To provide similar evidence to guide the management of “atypical” opacities such as bulla wall thickening would require the analysis of large numbers of CTs demonstrating these lesions in patients without lung cancer. This is something which is currently lacking, and may not be forthcoming. Regardless, radiologists should be alert to the possibility that nodular thickening of a bulla wall may represent malignancy.
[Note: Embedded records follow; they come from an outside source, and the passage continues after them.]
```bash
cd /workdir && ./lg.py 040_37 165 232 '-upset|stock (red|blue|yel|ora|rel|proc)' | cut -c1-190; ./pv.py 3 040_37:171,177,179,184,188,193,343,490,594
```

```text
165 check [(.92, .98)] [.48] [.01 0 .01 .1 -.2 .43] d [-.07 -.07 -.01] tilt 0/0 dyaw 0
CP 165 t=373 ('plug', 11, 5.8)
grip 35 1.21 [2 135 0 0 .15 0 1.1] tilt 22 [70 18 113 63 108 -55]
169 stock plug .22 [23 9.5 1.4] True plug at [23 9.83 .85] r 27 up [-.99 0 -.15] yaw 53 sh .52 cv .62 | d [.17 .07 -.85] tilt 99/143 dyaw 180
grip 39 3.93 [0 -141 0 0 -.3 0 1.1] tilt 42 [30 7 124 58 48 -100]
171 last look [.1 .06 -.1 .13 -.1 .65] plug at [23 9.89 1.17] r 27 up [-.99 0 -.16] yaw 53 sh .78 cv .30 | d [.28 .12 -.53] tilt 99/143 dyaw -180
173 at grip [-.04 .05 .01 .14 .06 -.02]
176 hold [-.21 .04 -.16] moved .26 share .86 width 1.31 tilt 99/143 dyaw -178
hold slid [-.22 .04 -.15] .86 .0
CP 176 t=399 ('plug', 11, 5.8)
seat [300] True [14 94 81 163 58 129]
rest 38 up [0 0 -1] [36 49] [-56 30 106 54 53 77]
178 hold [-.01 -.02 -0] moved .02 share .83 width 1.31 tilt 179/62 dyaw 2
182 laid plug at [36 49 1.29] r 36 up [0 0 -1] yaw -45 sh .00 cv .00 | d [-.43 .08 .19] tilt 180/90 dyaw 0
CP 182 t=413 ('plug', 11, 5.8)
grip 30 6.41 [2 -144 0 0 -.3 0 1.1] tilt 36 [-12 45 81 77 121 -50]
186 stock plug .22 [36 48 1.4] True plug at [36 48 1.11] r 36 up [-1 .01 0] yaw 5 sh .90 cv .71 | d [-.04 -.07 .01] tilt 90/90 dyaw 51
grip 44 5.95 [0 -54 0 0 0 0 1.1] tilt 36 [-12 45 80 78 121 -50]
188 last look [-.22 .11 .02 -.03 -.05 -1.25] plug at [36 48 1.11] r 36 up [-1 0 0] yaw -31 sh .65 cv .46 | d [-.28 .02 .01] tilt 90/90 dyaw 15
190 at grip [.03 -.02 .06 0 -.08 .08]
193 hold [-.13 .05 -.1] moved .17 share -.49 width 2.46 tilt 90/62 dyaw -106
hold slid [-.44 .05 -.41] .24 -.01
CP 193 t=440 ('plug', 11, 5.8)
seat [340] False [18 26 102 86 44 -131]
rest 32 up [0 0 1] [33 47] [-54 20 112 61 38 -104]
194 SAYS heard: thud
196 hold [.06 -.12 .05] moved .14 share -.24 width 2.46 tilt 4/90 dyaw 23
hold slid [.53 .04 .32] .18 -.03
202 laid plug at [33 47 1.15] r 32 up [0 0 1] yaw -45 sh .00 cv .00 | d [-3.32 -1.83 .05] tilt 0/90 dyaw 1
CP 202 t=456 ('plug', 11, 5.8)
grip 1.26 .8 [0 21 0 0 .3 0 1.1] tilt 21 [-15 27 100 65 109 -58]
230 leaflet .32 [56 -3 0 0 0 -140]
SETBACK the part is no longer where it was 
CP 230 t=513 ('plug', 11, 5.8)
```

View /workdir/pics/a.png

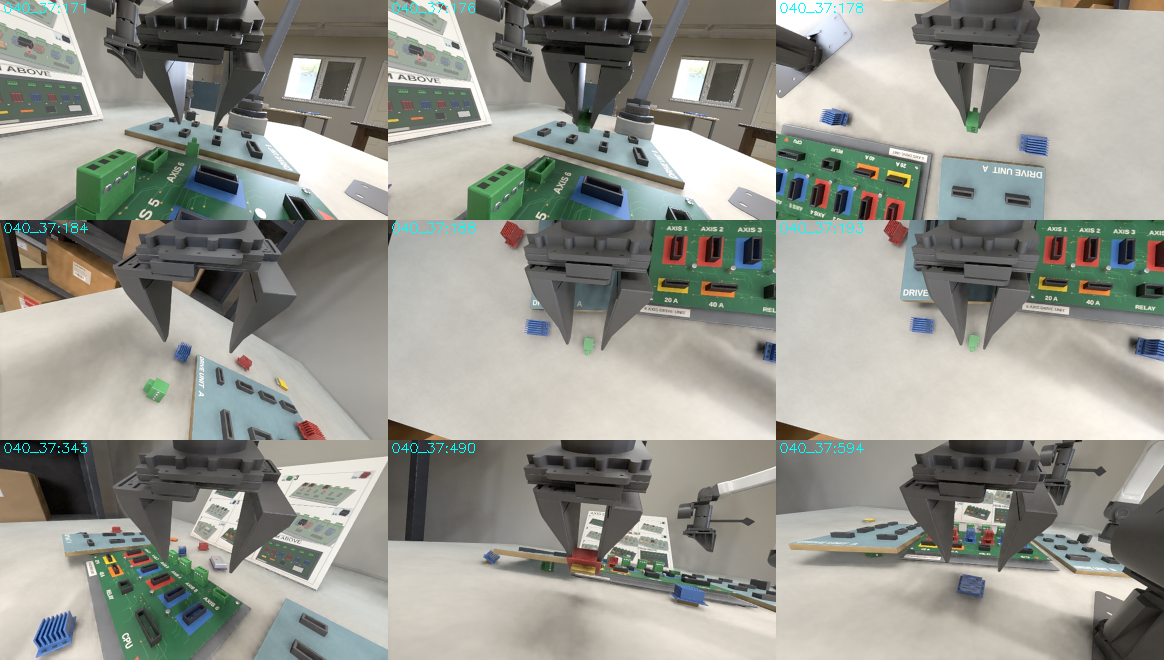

The demonstration of progressive thickening on serial CTs should be sufficient to trigger pulmonologist or multidisciplinary team (MDT) referral in most cases.

It is noteworthy that in the current study by Scholten and colleagues, false-negative CT screens were due to a variety of reasons, not just observational oversight. Eight cases were due to lack of patient adherence, three due to failure of invasive workup, two due to failure of the protocol, and in 11 cases because of the rapidity of tumour development following a negative screen. In combination, these miscellaneous causes were more common than radiological error.

Just as there is no universally accepted definition for what constitutes a false positive in lung cancer screening, no such definition exists for false negatives. It should be stressed that the current study only reports on missed cancers identified after screening had finished or cancers which presented between screening rounds (interval cancers). As the authors acknowledge, equally informative data could be obtained by scrutinizing false-negative cases where cancer was diagnosed at subsequent screening rounds, but which was identifiable on a previous CT.

Veronesi et al. [12] recently described the causes of false negatives in the COSMOS lung cancer screening study. They included within their definition of false negatives, lung cancers that were diagnosed at the time of screening which were evident as a nodule on a prior CT, but only if the lung cancer was stage II-IV (i.e., if there was a significant delay in diagnosis as demonstrated by stage progression). Interestingly, in this study [12], as in the study by Scholten et al. [7] and other previous reports [13], centrally located or endobronchial lesions are disproportionately represented in missed lung cancers.

Computer aided detection systems (CAD) have long been known to be more sensitive in nodule detection than human readers. Currently, considerable efforts are being devoted to tackle its limitations, such as improving the detection of ground glass nodules [14]. Knowledge gained from articles such as the one by Scholten et al. [7] of the characteristics of missed lung cancers may provide useful guidance for future CAD development. In the interim, it also serves to remind radiologists of their known blind spots.